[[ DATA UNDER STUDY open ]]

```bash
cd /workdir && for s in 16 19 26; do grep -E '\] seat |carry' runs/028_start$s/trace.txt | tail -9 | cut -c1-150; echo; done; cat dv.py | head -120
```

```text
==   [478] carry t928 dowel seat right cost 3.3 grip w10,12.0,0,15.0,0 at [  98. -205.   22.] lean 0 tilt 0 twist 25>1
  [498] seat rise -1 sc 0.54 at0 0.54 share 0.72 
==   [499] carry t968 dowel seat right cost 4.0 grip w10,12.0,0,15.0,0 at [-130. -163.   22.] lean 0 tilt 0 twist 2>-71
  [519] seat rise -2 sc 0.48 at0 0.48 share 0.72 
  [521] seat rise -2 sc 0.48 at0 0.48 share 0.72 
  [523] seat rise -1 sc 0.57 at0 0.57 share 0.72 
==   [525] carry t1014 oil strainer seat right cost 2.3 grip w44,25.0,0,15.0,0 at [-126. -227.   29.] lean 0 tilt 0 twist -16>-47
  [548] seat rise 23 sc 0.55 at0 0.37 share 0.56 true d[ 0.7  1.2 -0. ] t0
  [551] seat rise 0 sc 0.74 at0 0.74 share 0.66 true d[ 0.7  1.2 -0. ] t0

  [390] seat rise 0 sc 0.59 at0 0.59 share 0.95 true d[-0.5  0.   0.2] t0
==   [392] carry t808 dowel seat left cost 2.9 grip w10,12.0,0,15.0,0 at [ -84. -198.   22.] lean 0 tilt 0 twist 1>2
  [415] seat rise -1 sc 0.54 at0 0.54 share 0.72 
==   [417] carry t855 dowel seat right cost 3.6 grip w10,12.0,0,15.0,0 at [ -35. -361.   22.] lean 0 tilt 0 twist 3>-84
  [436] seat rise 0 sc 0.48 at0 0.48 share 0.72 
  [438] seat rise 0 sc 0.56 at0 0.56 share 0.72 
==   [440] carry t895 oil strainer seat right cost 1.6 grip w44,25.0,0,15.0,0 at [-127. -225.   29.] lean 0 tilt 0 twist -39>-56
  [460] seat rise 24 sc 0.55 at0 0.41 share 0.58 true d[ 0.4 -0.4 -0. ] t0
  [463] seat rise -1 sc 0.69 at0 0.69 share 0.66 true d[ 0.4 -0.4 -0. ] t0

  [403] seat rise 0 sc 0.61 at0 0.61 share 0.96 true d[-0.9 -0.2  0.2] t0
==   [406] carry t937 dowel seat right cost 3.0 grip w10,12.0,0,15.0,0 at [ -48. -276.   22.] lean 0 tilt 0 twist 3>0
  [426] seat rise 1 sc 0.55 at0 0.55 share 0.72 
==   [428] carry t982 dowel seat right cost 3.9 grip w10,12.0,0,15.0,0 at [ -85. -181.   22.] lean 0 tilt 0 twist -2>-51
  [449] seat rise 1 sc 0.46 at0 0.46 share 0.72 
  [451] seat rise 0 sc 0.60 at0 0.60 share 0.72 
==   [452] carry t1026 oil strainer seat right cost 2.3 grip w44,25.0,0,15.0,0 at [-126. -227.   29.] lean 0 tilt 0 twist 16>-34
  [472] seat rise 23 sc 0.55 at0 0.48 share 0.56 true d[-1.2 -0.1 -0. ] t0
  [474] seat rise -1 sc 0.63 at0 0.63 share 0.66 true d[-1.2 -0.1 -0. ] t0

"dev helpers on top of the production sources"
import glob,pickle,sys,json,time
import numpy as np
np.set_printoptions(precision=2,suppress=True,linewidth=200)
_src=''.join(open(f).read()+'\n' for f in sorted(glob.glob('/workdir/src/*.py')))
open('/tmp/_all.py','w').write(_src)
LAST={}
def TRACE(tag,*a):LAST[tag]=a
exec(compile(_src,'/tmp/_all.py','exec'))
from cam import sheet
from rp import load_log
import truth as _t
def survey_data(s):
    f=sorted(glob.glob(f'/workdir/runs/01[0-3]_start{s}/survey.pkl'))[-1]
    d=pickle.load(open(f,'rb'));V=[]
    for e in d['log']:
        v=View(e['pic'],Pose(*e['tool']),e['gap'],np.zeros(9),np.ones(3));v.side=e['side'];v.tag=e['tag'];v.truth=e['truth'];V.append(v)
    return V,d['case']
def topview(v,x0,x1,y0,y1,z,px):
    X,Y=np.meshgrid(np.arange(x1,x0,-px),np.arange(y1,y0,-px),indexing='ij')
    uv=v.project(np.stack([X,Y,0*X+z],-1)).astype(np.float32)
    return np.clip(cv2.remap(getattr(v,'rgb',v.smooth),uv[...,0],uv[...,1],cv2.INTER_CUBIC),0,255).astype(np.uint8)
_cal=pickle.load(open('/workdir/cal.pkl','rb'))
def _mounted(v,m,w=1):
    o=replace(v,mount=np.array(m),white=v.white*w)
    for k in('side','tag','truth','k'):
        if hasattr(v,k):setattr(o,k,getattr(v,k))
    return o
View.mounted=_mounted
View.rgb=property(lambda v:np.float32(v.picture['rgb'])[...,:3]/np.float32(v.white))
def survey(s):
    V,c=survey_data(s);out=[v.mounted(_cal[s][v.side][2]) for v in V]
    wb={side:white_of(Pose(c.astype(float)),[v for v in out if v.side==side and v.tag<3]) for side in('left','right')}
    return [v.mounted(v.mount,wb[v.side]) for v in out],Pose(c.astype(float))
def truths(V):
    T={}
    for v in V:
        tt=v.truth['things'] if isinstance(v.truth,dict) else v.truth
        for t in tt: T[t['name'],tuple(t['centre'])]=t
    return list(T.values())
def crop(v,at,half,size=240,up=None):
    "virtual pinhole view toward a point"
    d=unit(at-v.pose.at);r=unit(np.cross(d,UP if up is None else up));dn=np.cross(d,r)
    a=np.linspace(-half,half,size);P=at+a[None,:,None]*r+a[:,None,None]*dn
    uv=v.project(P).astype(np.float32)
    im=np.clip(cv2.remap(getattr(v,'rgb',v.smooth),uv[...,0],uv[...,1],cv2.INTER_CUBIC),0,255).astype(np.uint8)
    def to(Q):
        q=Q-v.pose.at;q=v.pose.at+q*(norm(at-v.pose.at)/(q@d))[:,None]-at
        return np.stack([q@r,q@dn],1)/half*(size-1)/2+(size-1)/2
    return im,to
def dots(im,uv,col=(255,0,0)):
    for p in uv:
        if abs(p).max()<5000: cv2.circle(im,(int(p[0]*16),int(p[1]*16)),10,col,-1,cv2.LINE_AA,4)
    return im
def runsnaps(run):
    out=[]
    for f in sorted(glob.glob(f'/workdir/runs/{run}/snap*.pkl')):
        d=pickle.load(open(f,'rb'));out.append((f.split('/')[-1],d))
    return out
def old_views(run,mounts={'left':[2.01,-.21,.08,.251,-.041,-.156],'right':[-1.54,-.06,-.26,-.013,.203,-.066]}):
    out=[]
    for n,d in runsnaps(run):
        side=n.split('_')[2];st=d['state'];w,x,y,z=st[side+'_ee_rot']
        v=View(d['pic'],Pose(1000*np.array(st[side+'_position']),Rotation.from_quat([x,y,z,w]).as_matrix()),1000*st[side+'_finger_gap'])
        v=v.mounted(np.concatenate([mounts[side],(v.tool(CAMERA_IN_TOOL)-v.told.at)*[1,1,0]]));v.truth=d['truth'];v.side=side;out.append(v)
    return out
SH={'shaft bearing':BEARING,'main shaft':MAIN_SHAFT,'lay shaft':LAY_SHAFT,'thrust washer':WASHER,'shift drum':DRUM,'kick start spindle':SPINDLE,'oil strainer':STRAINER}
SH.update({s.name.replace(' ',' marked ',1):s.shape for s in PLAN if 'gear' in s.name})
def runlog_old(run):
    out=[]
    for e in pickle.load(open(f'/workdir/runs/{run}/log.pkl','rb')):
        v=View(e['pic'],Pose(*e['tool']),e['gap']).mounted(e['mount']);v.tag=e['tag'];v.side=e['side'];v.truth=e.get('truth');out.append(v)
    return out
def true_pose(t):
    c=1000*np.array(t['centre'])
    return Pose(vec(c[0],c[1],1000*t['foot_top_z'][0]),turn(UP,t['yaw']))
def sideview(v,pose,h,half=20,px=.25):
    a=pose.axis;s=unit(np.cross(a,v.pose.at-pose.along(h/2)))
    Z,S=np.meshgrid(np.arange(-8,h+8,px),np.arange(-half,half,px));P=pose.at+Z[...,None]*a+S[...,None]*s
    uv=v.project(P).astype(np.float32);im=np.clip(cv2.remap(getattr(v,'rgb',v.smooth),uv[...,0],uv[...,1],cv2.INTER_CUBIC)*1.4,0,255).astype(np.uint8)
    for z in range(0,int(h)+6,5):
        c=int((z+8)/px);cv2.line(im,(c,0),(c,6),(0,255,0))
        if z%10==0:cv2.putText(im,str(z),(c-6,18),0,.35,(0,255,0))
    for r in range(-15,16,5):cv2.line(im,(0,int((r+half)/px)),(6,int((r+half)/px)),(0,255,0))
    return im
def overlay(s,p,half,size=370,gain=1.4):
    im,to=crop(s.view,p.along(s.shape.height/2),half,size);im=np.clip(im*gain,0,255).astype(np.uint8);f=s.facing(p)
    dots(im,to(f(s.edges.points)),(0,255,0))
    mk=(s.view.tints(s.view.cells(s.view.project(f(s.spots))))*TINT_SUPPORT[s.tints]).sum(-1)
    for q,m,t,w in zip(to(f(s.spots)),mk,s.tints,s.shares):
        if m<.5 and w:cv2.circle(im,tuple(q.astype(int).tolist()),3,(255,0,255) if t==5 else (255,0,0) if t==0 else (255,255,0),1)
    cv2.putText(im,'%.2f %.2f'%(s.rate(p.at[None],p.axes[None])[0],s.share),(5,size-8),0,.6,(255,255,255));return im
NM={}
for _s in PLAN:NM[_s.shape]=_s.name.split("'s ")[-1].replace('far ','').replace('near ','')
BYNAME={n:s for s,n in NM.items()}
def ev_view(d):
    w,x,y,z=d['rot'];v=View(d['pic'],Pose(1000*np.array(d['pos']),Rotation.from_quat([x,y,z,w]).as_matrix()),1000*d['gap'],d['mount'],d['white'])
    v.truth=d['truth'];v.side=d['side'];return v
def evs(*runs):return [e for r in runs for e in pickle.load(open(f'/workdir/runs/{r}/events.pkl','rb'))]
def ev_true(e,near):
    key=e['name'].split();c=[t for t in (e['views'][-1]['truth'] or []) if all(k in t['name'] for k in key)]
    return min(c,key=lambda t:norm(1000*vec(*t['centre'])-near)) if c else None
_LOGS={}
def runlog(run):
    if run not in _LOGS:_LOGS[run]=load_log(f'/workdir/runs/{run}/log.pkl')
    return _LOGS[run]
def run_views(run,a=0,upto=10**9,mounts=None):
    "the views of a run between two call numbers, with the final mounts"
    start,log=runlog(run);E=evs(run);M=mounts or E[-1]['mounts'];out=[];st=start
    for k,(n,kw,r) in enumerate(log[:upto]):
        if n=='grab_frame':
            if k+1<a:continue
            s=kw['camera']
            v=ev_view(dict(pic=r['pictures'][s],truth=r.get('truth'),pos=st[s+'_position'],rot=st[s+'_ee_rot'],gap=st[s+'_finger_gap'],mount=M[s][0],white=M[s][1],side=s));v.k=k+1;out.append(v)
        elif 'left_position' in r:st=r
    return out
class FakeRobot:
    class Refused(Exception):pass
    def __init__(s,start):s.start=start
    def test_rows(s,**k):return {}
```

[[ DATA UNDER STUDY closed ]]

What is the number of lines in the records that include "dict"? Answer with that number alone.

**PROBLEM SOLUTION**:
2